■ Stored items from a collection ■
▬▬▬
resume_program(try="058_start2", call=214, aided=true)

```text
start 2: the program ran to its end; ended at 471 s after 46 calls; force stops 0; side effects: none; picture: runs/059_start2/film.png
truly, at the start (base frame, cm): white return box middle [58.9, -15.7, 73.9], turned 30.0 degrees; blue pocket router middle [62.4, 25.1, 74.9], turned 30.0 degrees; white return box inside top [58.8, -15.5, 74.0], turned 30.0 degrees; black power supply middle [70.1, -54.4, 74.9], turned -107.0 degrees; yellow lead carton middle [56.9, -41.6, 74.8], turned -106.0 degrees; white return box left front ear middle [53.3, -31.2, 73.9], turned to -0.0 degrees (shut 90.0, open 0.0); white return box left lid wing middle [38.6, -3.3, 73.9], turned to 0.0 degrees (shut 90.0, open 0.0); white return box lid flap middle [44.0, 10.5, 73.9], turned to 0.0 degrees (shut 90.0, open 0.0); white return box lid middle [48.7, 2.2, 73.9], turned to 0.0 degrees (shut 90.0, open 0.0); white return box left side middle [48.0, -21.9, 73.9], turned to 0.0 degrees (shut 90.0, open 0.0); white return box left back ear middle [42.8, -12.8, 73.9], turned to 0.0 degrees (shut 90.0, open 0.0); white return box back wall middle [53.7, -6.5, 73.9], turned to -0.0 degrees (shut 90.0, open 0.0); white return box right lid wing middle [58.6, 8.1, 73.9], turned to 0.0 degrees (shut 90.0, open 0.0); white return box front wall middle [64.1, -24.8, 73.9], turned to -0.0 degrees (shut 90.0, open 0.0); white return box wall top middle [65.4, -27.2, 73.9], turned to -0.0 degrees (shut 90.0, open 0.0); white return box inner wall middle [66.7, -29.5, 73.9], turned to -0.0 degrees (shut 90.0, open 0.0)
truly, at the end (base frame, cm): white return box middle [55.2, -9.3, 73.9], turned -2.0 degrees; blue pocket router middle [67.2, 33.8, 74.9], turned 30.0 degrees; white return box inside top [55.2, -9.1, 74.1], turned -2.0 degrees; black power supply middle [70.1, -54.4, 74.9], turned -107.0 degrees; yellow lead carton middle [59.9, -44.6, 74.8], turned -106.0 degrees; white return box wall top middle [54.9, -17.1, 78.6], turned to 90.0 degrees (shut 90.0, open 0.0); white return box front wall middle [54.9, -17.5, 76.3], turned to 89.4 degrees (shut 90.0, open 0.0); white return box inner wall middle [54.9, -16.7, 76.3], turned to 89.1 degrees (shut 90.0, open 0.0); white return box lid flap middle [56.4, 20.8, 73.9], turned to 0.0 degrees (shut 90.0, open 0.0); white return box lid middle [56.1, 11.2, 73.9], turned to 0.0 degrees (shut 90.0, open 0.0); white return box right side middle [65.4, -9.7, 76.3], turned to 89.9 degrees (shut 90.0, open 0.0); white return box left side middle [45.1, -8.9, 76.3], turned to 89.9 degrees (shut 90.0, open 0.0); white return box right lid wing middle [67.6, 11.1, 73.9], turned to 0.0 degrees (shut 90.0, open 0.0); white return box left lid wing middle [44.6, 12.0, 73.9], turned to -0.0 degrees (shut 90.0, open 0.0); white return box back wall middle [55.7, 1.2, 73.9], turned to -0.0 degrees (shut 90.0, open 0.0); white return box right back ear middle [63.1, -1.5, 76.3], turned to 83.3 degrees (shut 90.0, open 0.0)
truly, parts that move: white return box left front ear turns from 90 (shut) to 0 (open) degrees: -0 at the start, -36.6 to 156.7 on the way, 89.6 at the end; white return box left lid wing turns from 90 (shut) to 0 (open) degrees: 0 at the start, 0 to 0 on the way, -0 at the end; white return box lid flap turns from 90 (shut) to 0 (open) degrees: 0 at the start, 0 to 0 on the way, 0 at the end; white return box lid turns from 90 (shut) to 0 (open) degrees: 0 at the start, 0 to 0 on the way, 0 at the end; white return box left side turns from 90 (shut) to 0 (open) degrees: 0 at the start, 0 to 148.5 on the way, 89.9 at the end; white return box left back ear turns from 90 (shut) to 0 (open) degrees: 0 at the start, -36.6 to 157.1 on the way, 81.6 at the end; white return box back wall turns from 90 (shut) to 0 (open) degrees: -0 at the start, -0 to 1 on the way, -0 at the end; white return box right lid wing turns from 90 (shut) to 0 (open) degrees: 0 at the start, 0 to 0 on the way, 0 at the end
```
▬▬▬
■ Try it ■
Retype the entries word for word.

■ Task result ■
resume_program(try="058_start2", call=214, aided=true)

```text
start 2: the program ran to its end; ended at 471 s after 46 calls; force stops 0; side effects: none; picture: runs/059_start2/film.png
truly, at the start (base frame, cm): white return box middle [58.9, -15.7, 73.9], turned 30.0 degrees; blue pocket router middle [62.4, 25.1, 74.9], turned 30.0 degrees; white return box inside top [58.8, -15.5, 74.0], turned 30.0 degrees; black power supply middle [70.1, -54.4, 74.9], turned -107.0 degrees; yellow lead carton middle [56.9, -41.6, 74.8], turned -106.0 degrees; white return box left front ear middle [53.3, -31.2, 73.9], turned to -0.0 degrees (shut 90.0, open 0.0); white return box left lid wing middle [38.6, -3.3, 73.9], turned to 0.0 degrees (shut 90.0, open 0.0); white return box lid flap middle [44.0, 10.5, 73.9], turned to 0.0 degrees (shut 90.0, open 0.0); white return box lid middle [48.7, 2.2, 73.9], turned to 0.0 degrees (shut 90.0, open 0.0); white return box left side middle [48.0, -21.9, 73.9], turned to 0.0 degrees (shut 90.0, open 0.0); white return box left back ear middle [42.8, -12.8, 73.9], turned to 0.0 degrees (shut 90.0, open 0.0); white return box back wall middle [53.7, -6.5, 73.9], turned to -0.0 degrees (shut 90.0, open 0.0); white return box right lid wing middle [58.6, 8.1, 73.9], turned to 0.0 degrees (shut 90.0, open 0.0); white return box front wall middle [64.1, -24.8, 73.9], turned to -0.0 degrees (shut 90.0, open 0.0); white return box wall top middle [65.4, -27.2, 73.9], turned to -0.0 degrees (shut 90.0, open 0.0); white return box inner wall middle [66.7, -29.5, 73.9], turned to -0.0 degrees (shut 90.0, open 0.0)
truly, at the end (base frame, cm): white return box middle [55.2, -9.3, 73.9], turned -2.0 degrees; blue pocket router middle [67.2, 33.8, 74.9], turned 30.0 degrees; white return box inside top [55.2, -9.1, 74.1], turned -2.0 degrees; black power supply middle [70.1, -54.4, 74.9], turned -107.0 degrees; yellow lead carton middle [59.9, -44.6, 74.8], turned -106.0 degrees; white return box wall top middle [54.9, -17.1, 78.6], turned to 90.0 degrees (shut 90.0, open 0.0); white return box front wall middle [54.9, -17.5, 76.3], turned to 89.4 degrees (shut 90.0, open 0.0); white return box inner wall middle [54.9, -16.7, 76.3], turned to 89.1 degrees (shut 90.0, open 0.0); white return box lid flap middle [56.4, 20.8, 73.9], turned to 0.0 degrees (shut 90.0, open 0.0); white return box lid middle [56.1, 11.2, 73.9], turned to 0.0 degrees (shut 90.0, open 0.0); white return box right side middle [65.4, -9.7, 76.3], turned to 89.9 degrees (shut 90.0, open 0.0); white return box left side middle [45.1, -8.9, 76.3], turned to 89.9 degrees (shut 90.0, open 0.0); white return box right lid wing middle [67.6, 11.1, 73.9], turned to 0.0 degrees (shut 90.0, open 0.0); white return box left lid wing middle [44.6, 12.0, 73.9], turned to -0.0 degrees (shut 90.0, open 0.0); white return box back wall middle [55.7, 1.2, 73.9], turned to -0.0 degrees (shut 90.0, open 0.0); white return box right back ear middle [63.1, -1.5, 76.3], turned to 83.3 degrees (shut 90.0, open 0.0)
truly, parts that move: white return box left front ear turns from 90 (shut) to 0 (open) degrees: -0 at the start, -36.6 to 156.7 on the way, 89.6 at the end; white return box left lid wing turns from 90 (shut) to 0 (open) degrees: 0 at the start, 0 to 0 on the way, -0 at the end; white return box lid flap turns from 90 (shut) to 0 (open) degrees: 0 at the start, 0 to 0 on the way, 0 at the end; white return box lid turns from 90 (shut) to 0 (open) degrees: 0 at the start, 0 to 0 on the way, 0 at the end; white return box left side turns from 90 (shut) to 0 (open) degrees: 0 at the start, 0 to 148.5 on the way, 89.9 at the end; white return box left back ear turns from 90 (shut) to 0 (open) degrees: 0 at the start, -36.6 to 157.1 on the way, 81.6 at the end; white return box back wall turns from 90 (shut) to 0 (open) degrees: -0 at the start, -0 to 1 on the way, -0 at the end; white return box right lid wing turns from 90 (shut) to 0 (open) degrees: 0 at the start, 0 to 0 on the way, 0 at the end
```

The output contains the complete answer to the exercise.